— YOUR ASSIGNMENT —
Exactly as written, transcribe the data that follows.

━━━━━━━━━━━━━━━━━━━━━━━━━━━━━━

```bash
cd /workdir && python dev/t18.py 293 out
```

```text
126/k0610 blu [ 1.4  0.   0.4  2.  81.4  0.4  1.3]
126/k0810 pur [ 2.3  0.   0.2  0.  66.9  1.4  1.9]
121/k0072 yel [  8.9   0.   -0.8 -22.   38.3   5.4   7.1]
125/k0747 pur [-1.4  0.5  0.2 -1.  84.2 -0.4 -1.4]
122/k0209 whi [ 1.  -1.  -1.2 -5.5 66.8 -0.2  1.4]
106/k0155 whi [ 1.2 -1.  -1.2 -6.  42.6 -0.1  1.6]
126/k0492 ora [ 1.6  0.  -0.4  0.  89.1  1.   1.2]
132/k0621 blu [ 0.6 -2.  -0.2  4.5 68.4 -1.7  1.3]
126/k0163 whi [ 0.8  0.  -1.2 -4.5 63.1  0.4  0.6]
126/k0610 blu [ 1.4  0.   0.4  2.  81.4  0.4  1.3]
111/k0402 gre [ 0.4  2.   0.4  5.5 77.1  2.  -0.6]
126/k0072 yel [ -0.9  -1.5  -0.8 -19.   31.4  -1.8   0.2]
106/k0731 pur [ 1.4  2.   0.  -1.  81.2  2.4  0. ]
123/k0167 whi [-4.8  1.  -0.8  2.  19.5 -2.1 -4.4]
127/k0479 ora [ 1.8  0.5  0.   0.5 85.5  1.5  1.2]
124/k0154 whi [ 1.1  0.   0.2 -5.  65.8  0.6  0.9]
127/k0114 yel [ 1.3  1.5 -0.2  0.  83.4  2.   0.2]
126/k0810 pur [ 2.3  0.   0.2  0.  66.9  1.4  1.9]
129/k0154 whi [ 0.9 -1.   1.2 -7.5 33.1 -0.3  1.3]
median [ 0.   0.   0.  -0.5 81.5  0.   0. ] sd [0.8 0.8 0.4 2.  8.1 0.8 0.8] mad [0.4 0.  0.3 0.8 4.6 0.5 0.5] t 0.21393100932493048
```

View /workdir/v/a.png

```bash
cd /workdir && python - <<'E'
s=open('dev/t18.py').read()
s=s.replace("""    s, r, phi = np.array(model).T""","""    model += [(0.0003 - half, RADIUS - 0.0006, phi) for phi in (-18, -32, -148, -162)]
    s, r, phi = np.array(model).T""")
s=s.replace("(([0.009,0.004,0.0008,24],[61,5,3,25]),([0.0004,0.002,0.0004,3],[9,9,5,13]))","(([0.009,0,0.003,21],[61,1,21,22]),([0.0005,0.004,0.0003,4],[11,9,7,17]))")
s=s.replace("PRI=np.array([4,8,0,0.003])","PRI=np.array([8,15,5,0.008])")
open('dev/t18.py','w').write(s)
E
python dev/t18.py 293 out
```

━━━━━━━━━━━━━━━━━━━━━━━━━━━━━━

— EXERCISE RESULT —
```bash
cd /workdir && python dev/t18.py 293 out
```

```text
126/k0610 blu [ 1.4  0.   0.4  2.  81.4  0.4  1.3]
126/k0810 pur [ 2.3  0.   0.2  0.  66.9  1.4  1.9]
121/k0072 yel [  8.9   0.   -0.8 -22.   38.3   5.4   7.1]
125/k0747 pur [-1.4  0.5  0.2 -1.  84.2 -0.4 -1.4]
122/k0209 whi [ 1.  -1.  -1.2 -5.5 66.8 -0.2  1.4]
106/k0155 whi [ 1.2 -1.  -1.2 -6.  42.6 -0.1  1.6]
126/k0492 ora [ 1.6  0.  -0.4  0.  89.1  1.   1.2]
132/k0621 blu [ 0.6 -2.  -0.2  4.5 68.4 -1.7  1.3]
126/k0163 whi [ 0.8  0.  -1.2 -4.5 63.1  0.4  0.6]
126/k0610 blu [ 1.4  0.   0.4  2.  81.4  0.4  1.3]
111/k0402 gre [ 0.4  2.   0.4  5.5 77.1  2.  -0.6]
126/k0072 yel [ -0.9  -1.5  -0.8 -19.   31.4  -1.8   0.2]
106/k0731 pur [ 1.4  2.   0.  -1.  81.2  2.4  0. ]
123/k0167 whi [-4.8  1.  -0.8  2.  19.5 -2.1 -4.4]
127/k0479 ora [ 1.8  0.5  0.   0.5 85.5  1.5  1.2]
124/k0154 whi [ 1.1  0.   0.2 -5.  65.8  0.6  0.9]
127/k0114 yel [ 1.3  1.5 -0.2  0.  83.4  2.   0.2]
126/k0810 pur [ 2.3  0.   0.2  0.  66.9  1.4  1.9]
129/k0154 whi [ 0.9 -1.   1.2 -7.5 33.1 -0.3  1.3]
median [ 0.   0.   0.  -0.5 81.5  0.   0. ] sd [0.8 0.8 0.4 2.  8.1 0.8 0.8] mad [0.4 0.  0.3 0.8 4.6 0.5 0.5] t 0.21393100932493048
```

View /workdir/v/a.png

```bash
cd /workdir && python - <<'E'
s=open('dev/t18.py').read()
s=s.replace("""    s, r, phi = np.array(model).T""","""    model += [(0.0003 - half, RADIUS - 0.0006, phi) for phi in (-18, -32, -148, -162)]
    s, r, phi = np.array(model).T""")
s=s.replace("(([0.009,0.004,0.0008,24],[61,5,3,25]),([0.0004,0.002,0.0004,3],[9,9,5,13]))","(([0.009,0,0.003,21],[61,1,21,22]),([0.0005,0.004,0.0003,4],[11,9,7,17]))")
s=s.replace("PRI=np.array([4,8,0,0.003])","PRI=np.array([8,15,5,0.008])")
open('dev/t18.py','w').write(s)
E
python dev/t18.py 293 out
```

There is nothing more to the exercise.